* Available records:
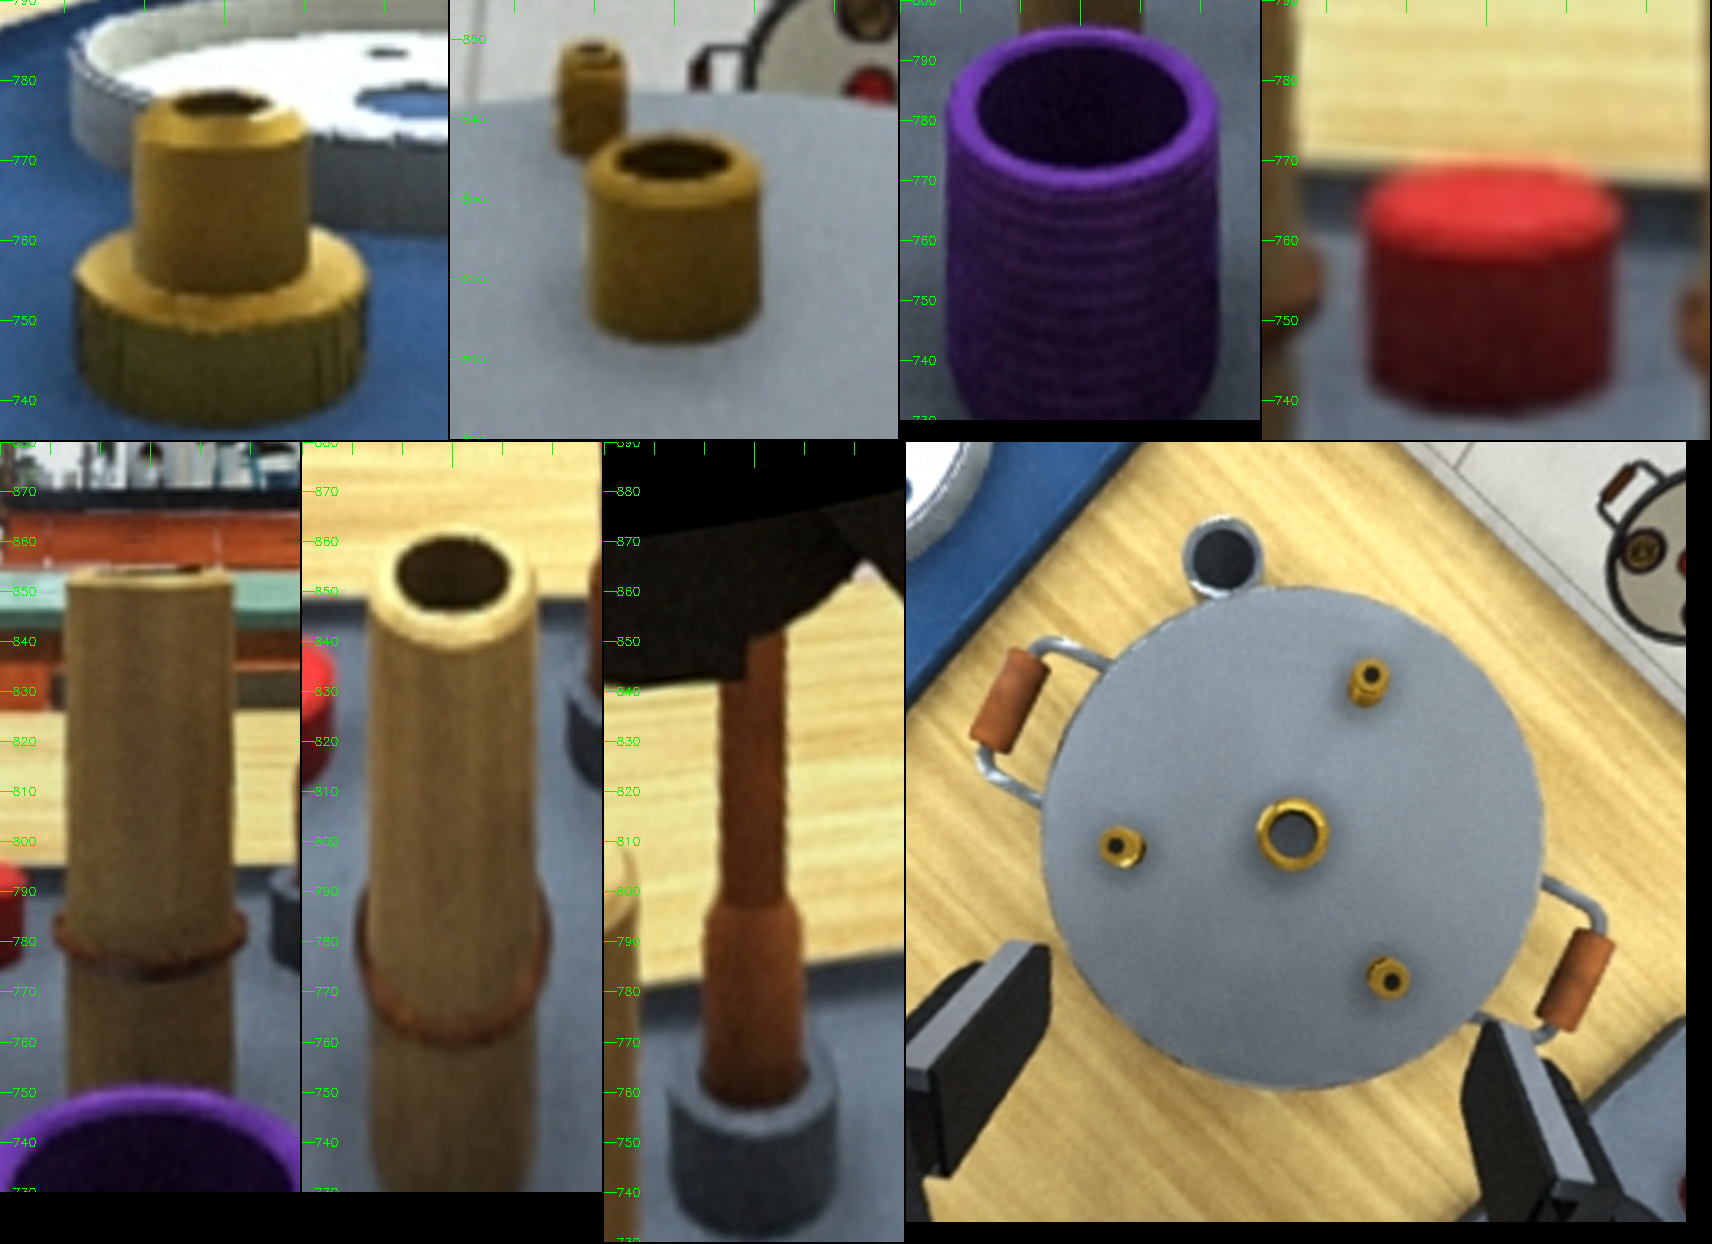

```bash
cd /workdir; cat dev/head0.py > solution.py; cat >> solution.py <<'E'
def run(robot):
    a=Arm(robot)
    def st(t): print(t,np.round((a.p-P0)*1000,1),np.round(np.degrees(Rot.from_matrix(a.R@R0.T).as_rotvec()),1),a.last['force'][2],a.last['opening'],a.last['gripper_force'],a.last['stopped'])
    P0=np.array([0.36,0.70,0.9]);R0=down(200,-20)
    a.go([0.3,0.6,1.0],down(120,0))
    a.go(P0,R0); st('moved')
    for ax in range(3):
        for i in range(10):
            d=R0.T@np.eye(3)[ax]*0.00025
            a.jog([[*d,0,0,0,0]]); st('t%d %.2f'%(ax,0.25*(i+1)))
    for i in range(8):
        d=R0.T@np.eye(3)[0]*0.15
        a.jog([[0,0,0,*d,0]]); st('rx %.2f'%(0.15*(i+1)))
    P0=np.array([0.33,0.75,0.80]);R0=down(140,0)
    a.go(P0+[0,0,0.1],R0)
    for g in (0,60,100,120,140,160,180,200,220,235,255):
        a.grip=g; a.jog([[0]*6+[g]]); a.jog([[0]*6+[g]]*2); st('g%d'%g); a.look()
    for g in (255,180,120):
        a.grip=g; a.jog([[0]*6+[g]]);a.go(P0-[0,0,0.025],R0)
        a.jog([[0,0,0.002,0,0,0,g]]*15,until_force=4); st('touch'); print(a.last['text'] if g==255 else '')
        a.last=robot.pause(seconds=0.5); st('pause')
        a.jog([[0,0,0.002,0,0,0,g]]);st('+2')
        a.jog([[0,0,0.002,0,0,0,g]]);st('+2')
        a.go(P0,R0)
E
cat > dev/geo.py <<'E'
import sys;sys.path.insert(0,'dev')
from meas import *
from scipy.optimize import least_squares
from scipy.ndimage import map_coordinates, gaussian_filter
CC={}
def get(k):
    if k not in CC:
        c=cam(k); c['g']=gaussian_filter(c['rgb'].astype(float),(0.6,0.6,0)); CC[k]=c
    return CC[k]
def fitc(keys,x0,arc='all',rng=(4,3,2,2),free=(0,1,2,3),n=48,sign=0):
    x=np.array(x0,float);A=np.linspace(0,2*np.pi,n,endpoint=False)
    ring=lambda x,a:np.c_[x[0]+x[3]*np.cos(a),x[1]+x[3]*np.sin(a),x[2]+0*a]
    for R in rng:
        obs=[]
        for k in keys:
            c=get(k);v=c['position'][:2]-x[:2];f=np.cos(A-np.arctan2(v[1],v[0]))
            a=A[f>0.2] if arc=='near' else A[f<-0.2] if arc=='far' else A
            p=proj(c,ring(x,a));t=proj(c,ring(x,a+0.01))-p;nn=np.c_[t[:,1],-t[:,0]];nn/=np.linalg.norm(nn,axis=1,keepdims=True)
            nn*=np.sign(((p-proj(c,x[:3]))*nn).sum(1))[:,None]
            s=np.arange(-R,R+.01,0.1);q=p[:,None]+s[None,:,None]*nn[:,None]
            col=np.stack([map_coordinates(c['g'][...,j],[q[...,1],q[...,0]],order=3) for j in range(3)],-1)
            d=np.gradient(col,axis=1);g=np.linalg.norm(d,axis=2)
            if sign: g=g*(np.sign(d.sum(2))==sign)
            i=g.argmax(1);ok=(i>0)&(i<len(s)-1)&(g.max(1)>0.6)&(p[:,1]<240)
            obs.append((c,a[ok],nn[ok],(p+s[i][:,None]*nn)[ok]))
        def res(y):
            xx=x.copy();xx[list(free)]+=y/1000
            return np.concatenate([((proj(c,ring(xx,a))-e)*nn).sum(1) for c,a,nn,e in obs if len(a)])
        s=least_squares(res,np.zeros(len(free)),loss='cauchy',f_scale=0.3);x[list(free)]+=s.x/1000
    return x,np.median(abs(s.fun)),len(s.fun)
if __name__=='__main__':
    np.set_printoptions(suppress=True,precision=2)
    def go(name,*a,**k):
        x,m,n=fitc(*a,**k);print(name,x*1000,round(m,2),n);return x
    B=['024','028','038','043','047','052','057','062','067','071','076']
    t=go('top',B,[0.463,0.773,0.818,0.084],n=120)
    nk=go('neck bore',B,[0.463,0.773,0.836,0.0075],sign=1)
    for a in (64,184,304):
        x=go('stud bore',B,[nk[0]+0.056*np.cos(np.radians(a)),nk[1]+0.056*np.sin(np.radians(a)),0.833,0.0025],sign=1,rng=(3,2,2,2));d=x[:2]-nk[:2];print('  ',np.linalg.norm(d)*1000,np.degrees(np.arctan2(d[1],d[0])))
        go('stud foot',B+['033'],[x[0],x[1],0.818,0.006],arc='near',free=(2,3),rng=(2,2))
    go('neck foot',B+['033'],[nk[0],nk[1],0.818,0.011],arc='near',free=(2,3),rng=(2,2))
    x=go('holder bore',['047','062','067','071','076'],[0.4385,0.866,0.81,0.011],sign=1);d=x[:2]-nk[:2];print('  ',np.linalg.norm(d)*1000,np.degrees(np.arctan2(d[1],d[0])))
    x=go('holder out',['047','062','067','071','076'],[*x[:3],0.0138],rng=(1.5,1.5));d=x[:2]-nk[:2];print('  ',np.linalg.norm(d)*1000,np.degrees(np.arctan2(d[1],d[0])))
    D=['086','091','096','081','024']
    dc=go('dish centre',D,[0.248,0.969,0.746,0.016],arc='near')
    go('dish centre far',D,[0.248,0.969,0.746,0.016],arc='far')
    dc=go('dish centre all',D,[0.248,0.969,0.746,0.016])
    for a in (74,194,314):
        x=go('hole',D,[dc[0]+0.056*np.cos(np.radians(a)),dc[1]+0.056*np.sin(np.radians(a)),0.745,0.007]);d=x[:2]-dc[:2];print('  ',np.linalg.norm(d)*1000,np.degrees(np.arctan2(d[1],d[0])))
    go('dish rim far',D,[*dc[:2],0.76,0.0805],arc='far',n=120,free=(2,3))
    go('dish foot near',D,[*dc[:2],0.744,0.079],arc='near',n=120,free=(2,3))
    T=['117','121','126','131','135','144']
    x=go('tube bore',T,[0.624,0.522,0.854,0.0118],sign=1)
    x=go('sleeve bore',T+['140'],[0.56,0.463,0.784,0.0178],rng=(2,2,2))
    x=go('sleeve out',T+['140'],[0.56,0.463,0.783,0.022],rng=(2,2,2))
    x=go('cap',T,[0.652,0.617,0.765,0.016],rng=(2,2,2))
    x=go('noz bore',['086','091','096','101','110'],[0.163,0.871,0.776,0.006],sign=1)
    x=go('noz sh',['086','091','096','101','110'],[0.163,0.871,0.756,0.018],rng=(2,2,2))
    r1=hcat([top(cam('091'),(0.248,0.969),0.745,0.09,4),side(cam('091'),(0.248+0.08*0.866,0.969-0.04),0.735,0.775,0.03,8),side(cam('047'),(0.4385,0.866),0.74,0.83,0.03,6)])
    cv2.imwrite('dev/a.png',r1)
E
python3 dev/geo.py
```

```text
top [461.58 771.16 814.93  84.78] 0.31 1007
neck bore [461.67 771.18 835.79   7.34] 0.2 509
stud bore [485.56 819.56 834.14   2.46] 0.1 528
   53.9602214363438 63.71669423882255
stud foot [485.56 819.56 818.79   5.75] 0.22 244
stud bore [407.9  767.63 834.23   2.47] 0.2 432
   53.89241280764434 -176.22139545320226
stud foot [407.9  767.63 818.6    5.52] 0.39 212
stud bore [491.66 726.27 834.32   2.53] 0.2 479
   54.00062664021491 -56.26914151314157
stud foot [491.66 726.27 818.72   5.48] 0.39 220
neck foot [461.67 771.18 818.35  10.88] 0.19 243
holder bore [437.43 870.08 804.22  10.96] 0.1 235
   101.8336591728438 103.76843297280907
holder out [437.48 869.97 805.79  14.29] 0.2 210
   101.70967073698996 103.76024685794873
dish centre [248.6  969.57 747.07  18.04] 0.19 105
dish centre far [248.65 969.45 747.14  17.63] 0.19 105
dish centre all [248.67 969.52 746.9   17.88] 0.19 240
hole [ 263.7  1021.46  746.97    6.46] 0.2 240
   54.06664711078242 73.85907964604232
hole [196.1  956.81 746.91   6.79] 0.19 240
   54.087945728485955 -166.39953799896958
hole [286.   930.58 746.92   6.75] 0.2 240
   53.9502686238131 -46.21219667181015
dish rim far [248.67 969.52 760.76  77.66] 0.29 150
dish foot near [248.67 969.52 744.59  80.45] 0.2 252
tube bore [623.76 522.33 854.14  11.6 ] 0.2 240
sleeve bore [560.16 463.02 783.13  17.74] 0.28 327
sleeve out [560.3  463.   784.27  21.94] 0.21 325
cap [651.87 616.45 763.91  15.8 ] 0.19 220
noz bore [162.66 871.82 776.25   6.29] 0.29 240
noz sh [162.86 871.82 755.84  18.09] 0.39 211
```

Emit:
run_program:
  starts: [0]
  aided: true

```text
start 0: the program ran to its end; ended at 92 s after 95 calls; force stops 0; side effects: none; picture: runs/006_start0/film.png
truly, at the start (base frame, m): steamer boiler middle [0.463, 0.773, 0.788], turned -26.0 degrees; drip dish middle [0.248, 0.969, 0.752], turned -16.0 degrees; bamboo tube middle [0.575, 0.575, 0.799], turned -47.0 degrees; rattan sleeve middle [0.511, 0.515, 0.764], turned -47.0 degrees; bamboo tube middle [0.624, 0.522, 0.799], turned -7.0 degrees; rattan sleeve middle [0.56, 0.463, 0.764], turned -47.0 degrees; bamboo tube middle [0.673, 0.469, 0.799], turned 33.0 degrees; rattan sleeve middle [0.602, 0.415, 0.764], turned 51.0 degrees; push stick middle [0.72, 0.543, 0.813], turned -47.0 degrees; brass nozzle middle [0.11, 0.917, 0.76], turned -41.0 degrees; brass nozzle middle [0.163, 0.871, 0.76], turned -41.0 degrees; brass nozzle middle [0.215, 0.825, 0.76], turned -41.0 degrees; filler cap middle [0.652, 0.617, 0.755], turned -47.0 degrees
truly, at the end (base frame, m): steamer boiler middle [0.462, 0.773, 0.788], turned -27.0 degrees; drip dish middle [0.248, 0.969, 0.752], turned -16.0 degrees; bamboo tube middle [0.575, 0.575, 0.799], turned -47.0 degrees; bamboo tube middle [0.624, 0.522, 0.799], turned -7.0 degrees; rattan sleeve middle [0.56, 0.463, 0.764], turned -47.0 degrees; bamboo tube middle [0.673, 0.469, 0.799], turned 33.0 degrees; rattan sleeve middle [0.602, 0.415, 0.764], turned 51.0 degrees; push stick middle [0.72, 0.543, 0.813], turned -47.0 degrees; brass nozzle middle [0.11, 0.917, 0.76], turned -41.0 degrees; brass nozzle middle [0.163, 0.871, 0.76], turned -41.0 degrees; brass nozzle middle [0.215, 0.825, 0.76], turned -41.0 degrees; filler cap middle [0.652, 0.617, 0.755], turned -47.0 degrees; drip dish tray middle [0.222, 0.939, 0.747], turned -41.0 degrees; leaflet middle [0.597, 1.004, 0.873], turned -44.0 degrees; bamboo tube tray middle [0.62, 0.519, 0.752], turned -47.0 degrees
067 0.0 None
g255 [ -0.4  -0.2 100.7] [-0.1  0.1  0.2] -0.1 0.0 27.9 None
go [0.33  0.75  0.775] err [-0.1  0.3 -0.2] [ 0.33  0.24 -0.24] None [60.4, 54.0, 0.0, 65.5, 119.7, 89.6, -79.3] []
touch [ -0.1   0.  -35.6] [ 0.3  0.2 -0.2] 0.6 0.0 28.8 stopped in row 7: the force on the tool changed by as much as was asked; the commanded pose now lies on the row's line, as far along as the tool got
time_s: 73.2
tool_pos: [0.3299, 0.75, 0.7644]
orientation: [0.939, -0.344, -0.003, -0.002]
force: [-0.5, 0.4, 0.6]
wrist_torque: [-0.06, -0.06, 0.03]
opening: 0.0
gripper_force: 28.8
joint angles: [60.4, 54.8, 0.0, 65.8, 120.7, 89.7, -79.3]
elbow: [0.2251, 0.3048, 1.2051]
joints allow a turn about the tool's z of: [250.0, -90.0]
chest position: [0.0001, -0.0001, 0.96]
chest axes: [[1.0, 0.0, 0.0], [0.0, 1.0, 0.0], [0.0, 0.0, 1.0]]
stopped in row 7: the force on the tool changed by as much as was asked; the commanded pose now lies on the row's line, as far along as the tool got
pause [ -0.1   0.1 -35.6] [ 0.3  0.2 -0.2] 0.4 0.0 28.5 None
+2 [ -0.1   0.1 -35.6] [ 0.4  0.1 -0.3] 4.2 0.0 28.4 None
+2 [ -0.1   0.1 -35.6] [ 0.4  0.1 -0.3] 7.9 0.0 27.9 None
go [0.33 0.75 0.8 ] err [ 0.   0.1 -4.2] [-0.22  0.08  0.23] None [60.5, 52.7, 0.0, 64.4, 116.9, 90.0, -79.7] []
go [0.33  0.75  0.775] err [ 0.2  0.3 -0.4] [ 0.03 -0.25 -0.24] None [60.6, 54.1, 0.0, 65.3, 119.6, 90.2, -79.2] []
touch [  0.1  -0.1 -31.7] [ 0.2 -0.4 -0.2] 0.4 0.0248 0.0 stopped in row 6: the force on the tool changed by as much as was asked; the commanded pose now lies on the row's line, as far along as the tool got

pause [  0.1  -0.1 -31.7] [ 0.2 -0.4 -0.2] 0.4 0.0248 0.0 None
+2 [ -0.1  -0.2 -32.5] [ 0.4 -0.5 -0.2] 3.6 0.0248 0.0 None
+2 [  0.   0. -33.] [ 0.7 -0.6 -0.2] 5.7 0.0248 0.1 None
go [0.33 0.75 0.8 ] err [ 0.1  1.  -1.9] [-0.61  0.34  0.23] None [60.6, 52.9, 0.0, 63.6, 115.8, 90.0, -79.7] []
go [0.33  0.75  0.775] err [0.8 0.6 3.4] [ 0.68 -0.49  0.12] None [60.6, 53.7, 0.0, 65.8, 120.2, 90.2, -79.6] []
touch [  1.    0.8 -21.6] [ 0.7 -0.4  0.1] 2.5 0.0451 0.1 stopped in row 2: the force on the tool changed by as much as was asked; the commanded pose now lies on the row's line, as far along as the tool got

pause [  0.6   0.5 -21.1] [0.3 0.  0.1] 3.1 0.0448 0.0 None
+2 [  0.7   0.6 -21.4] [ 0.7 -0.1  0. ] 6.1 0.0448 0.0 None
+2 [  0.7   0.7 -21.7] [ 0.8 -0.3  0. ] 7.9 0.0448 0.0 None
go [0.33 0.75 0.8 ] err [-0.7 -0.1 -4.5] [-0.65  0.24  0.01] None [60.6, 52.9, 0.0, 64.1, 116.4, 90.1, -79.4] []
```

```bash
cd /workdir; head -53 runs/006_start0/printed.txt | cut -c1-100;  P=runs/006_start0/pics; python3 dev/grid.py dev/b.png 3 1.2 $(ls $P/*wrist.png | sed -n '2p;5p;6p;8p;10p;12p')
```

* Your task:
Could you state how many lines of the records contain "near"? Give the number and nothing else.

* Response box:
6